Even so, this is a country with an economy that the European Commission predicts will grow 4.2 percent in 2016 – an impressive number when compared with an overall stagnant continent. According to one speaker at the conference yesterday, in some industries, growth is even higher. And unlike some other European countries, Romania is relatively insulated from some of the problems we expect are on the horizon for the Germany economy. Furthermore, Romania’s position on the Black Sea makes it an invaluable American ally, and American allies are often the benefactors of American investment and capital. If Romania can realize that its “peripheral” status is the same kind of national baggage as Ceaușescu’s reign, it can overcome its insecurity.
Romania shattered all of my preconceptions. I had a very particular view of Romania built on what I have read about it. When I got here, I thought it was amazing that we were going to be attending a conference at the Athénée Palace. I leave realizing that I arrived guilty of fetishizing the very thing Romania is attempting to leave in the past.

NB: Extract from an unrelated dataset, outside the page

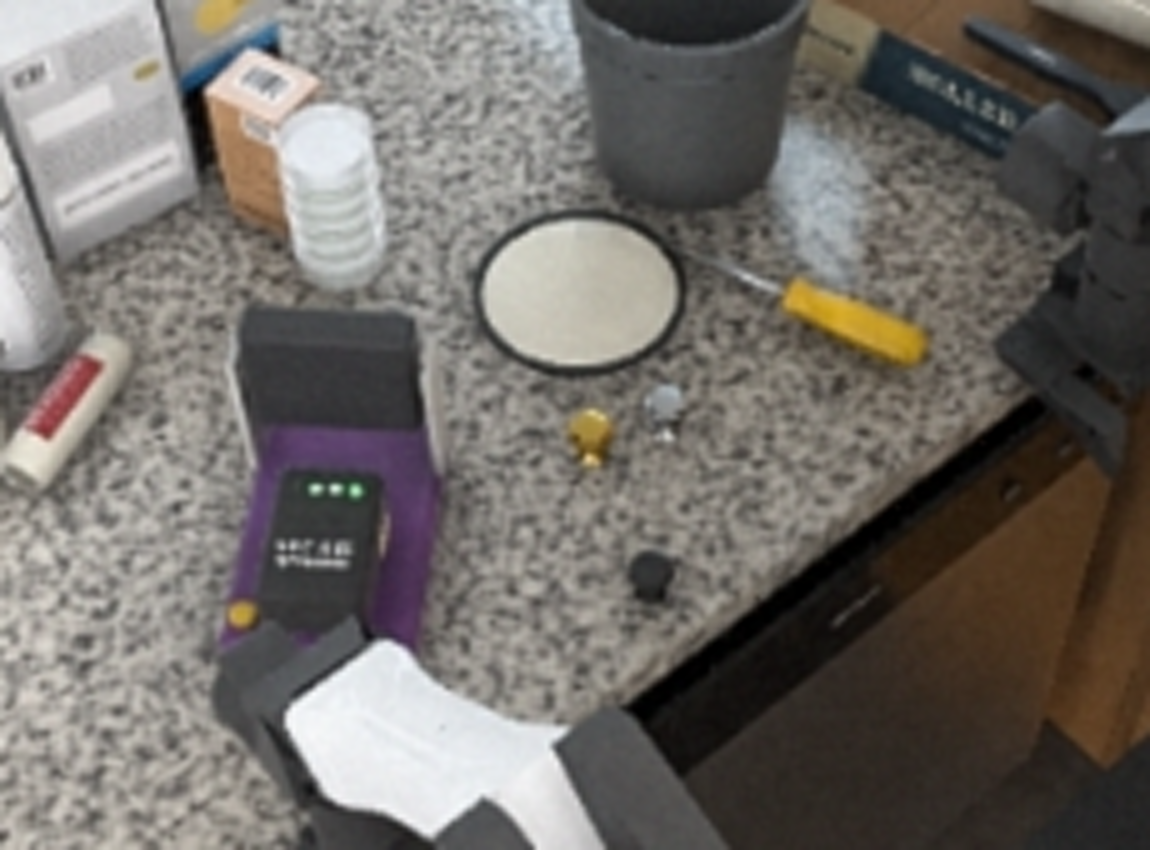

This is a big year for Romania. A technocratic government has been in place since last November, when a fire at a nightclub in Bucharest resulted in the deaths of 27 mostly young people and sparked protests in the streets against government corruption and ineffectiveness. The government’s mandate runs until November, when new elections are expected to be held. What the future holds seems unclear even to the Romanians I met. Everyone understands the problems, but no one seems to have the solutions yet.
The Romanian Revolution began with the overthrow and execution of Ceaușescu. But in truth, that was just the rebellion. Revolution is not necessarily a cathartic moment after which everything is beautiful. The American Revolution was only completed in earnest after the Civil War – after the United States discovered through bloodshed what kind of country it was going to be. Romania’s revolution is happening now. Its people want to be able to make money, go home and love their families. But the inheritance of the previous political system won’t allow for that kind of idyllic life yet. George wrote yesterday that Russia will define the U.S.-Romania relationship. The kind of country Romania will become, however, depends on whether Romanians have the stamina to reimagine and reorganize how their country is governed. The Romanian people must have confidence, and the Romanian government must have modesty. Geopolitics may be indifferent to the outcome, but even so, insecurity on the part of either leads back to the Athénée.